3部から加入の若きCBが 本選出場権と巨額の収益を
CLプレーオフで救世主となったのが無名の新戦力コネ。本選出場と巨額の報奨金を保証する特大の一撃を沈めた。
【チャンピオンズ・リーグ(以下CL)の本選出場を賭けたプレーオフで、リヨンはロシアのルビン・カザンと対戦した。その第2レグで、ある若いCBがドデカイ仕事をやってのけ、一躍脚光を浴びた。彼の名は、バカリ・コネ。8月中旬に、ナショナル(3部)のギャンガンからやって来たブルキナファソ出身の23歳だ。この時点で、リヨンが今夏に獲得した唯一の新戦力だった若者は、クラブが自分に投資した200万ユーロ(約2億4000万円)をタッタ1試合で完済したばかりか、その額を遥かに上回る収益をリヨンに保証したのである。

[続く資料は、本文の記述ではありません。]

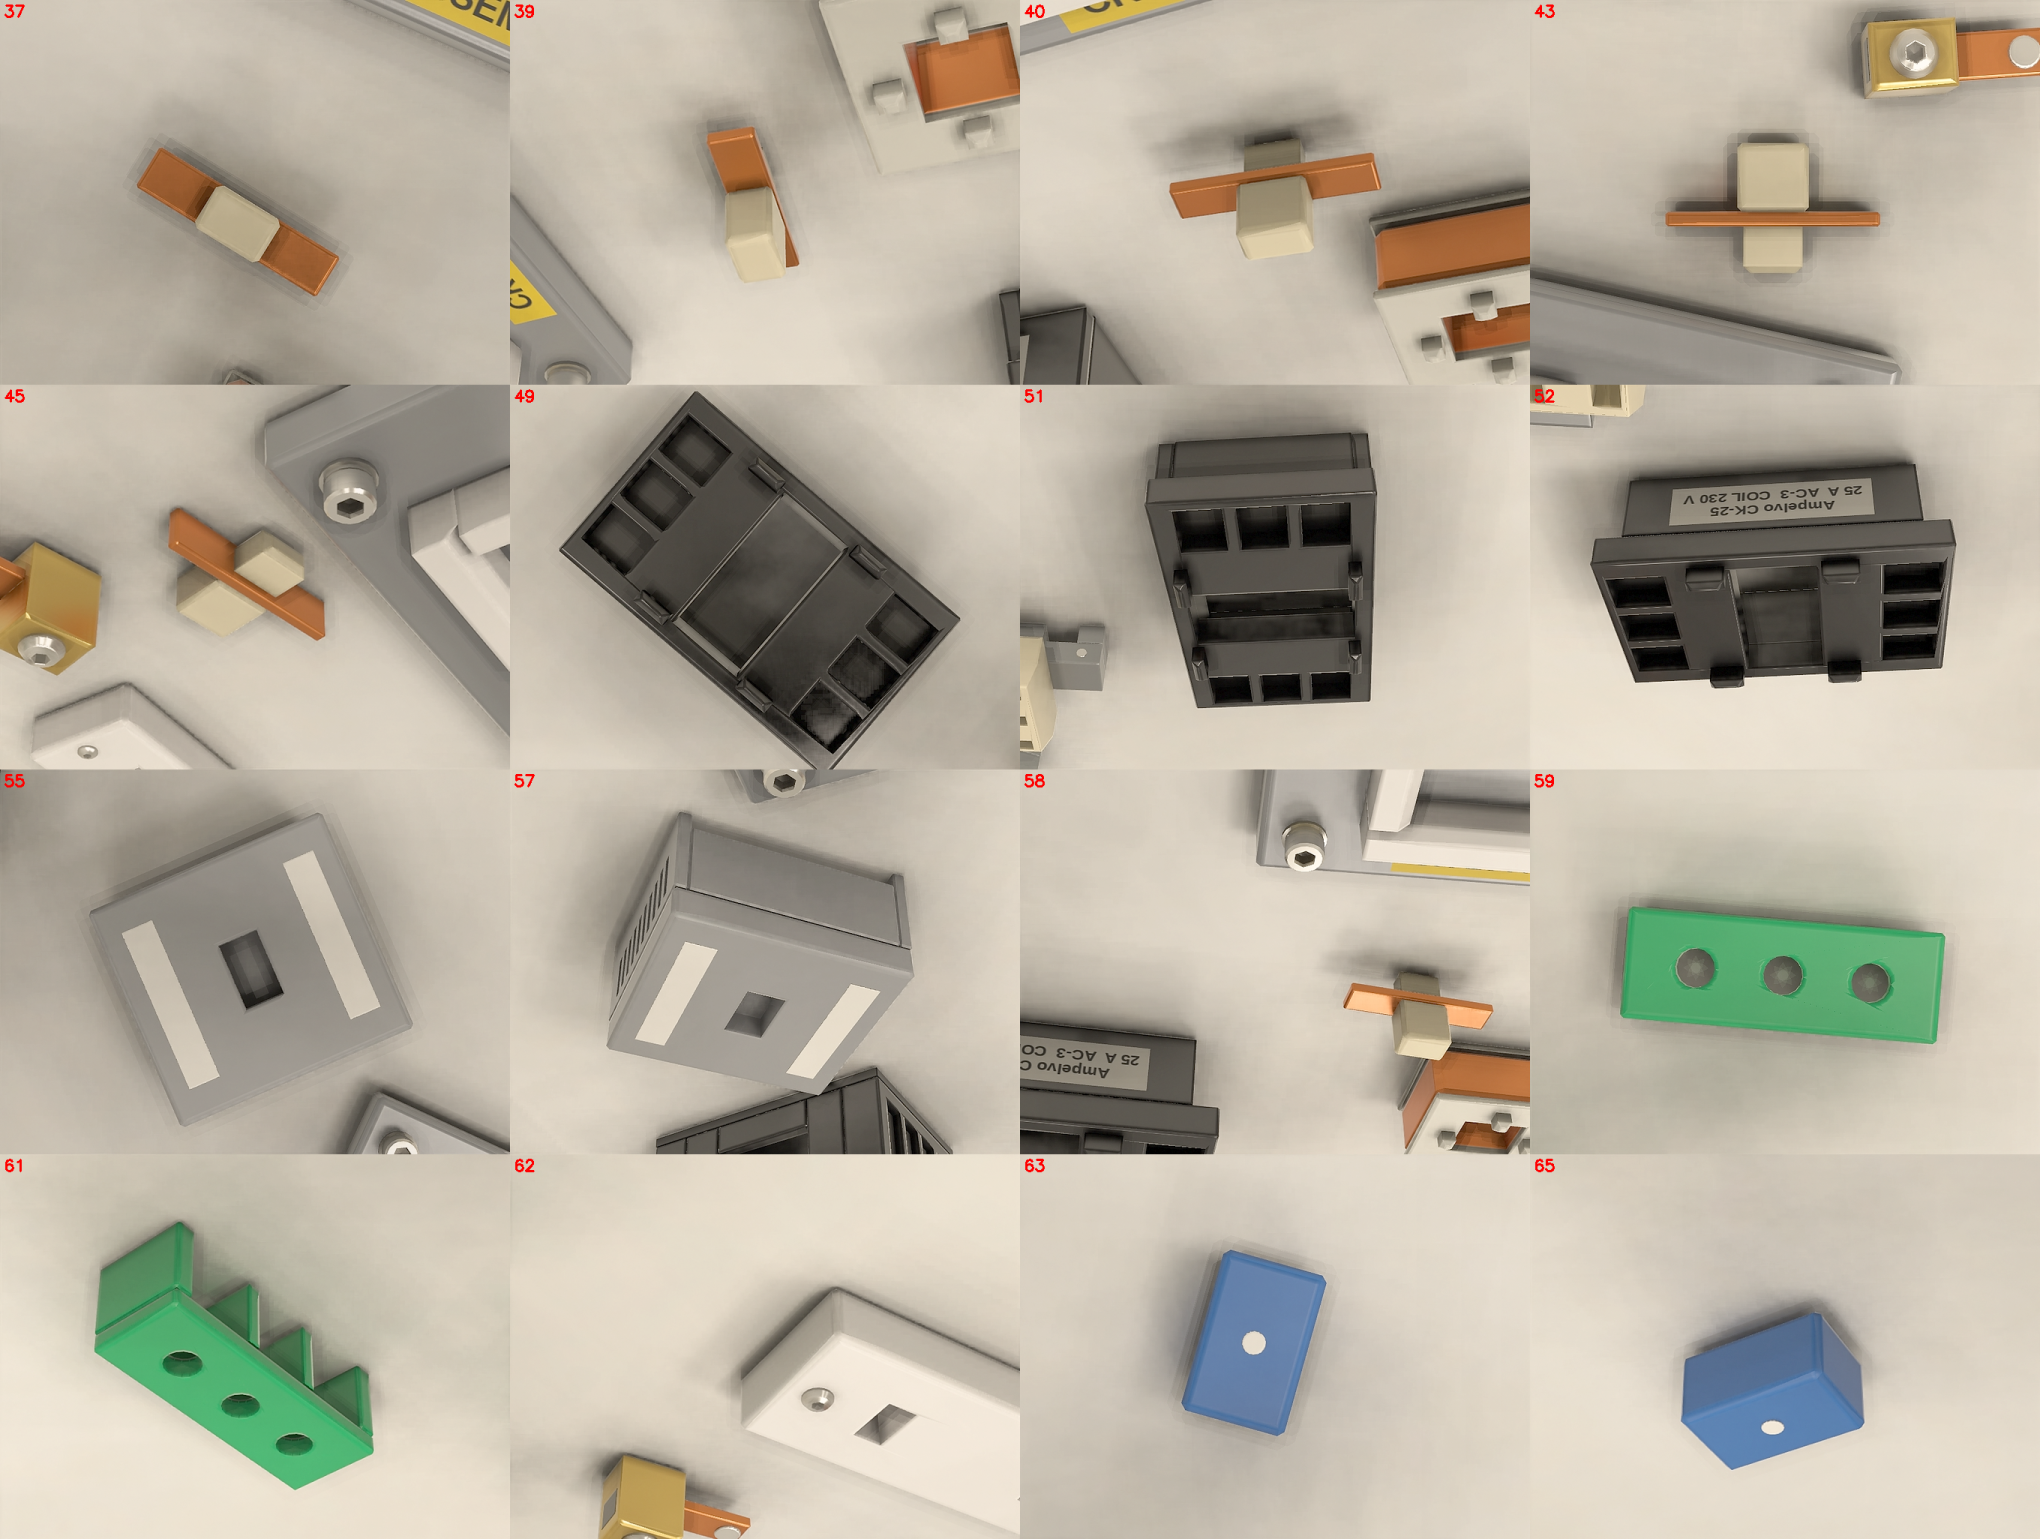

 ホームでの第1レグを3ー1でモノにし、アドバンテージを持ってロシアに乗り込んだりヨンは、この第2レグの77分に先制され、もう1点奪われればアウェーゴールの差で敗退へという状況に直面していた。そんな冷や冷やする展開の中、無名の若きCBが87分にヘッドを叩き込み、沈滞ムードを打ち破ったのだ。この値千金のゴールにより、リヨンは本選出場を決めるとともに、UEFAからおよそ2000万ユーロ(約24億円)の出場手当てを受け取ることとなった。
 リヨンがCL本選に出場するのは、これで12シーズン連続。この記録を上回るのは、同じく16シーズン連続出場を決めているマンチェスター・ユナイテッド、同15シーズンのレアル・マドリー、同14シーズンのアーセナルと、たった3チームしかない。取り沙汰される機会はそれほど多くないが、胸を張れる記録だろう。
 本選出場の切符を掴んだことで、リヨンは面目と威厳を保つことが出来た。しかし、それ以上に大きいのが、巨額の収入を確保できたことだろう。現在、クラブの財政は逼迫した状態にあり、喉から手が出るほどカネを必要としているからだ。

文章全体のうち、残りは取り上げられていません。